Lympne Parish Council chairman Mike Boor says he understands why FHDC is proposing the scheme, but added it confirms the parish council’s “long-held fear that financial viability will always trump aspiration”.
“All the grand promises made will be modified or forgotten,” he said.
“I would oppose the application on the grounds of sprawl, and precedence for further sprawl, loss of agricultural land, and loss of green space in a highly visible area close to an AONB.”
He added that as there is no completion date in sight for the Otterpool development or financial agreements, the solar farm could end up having “nothing to do with Otterpool”.
“Its presence will be used in any offset calculation by developers to justify reduced spend on environmentally based works that reduce their profit margins, for example, panels on roofs and green areas,” he said.
In total, 10,000 homes are proposed for the Otterpool housing project, which would also feature new schools, shops, roads and open green spaces.
It is destined for land at and around the former Folkestone Racecourse, which was purchased by FHDC in 2020 for £25m.
In the report first put forward in July 2023 proposing a solar farm, it was recommended the cabinet would approve a budget of up to £50,000 from the approved Otterpool budget to fund the legal and financial reviews and modelling associated with the project.
The council also noted the additional adjacent land, which is slightly smaller in size, could be an extension of the solar farm if needed.
This week, KentOnline asked FHDC if there had been any update on the plans, and a spokesperson said there is not.
Meanwhile, council leader Jim Martin (Green), said the council is awaiting companies’ detailed business cases on the proposal.
“My ambition for Otterpool is that it will be a net zero community,” he said.
“This means, day to day when averaged across a year, the Garden Town will generate more carbon-free electricity than it consumes.
“Prior to the election in May 2023, there was not one single solar panel planned at Otterpool. Now we are hoping to put thousands on roofs and to be able to generate an electricity surplus.
“The solar panels in the field may or may not be part of the plan, this will depend on the results, once the experts have completed their work.
“Personally, I will be looking for a significant carbon saving to justify the work.
“One advantage of putting solar panels in the field is, that it generates electricity before we build any houses.
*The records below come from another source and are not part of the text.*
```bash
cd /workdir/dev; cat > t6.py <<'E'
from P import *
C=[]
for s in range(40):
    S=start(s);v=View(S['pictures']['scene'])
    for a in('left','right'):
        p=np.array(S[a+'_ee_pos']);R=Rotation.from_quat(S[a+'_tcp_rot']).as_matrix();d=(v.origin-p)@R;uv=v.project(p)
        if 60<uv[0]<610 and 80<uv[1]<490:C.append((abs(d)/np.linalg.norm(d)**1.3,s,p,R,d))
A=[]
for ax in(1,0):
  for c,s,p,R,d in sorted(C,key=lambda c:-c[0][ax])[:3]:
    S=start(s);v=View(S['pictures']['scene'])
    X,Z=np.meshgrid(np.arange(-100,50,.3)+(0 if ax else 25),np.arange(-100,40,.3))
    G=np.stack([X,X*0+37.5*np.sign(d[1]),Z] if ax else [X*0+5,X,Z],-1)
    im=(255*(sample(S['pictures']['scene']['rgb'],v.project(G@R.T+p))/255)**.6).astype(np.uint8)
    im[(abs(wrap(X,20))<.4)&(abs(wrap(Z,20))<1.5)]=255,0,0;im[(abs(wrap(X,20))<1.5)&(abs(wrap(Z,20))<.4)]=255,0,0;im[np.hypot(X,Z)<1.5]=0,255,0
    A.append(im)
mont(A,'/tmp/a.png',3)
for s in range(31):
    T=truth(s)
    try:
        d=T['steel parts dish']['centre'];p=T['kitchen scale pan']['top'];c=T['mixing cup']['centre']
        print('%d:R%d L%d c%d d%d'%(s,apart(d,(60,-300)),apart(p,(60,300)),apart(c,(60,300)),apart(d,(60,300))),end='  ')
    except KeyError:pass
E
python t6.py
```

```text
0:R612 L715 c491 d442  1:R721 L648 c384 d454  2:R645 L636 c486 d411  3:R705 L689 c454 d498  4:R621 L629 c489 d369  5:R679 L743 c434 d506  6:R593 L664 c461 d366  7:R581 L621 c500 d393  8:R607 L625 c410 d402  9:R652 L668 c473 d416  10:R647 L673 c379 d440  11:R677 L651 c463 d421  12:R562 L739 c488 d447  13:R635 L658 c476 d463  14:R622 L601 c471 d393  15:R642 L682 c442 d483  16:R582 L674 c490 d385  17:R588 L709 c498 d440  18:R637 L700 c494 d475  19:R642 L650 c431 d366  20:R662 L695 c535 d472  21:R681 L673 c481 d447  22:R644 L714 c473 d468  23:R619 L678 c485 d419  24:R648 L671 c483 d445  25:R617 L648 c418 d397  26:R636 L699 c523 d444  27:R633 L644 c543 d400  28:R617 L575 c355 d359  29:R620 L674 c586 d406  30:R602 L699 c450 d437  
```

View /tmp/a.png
This carbon-free electricity will supply the construction site and impact (slightly) on the embedded carbon cost of the construction.
“If there is eventually a proposal to put solar panels in an Otterpool field, we will also include a number of other measures, such as wildflowers, hedges as screens, bee hives, community gardens and possibly a community orchard.
“There are many variables to consider, carbon reduction is vitally important, but we would always consider all aspects of any proposal while also seeking integrated solutions that provide mitigation.”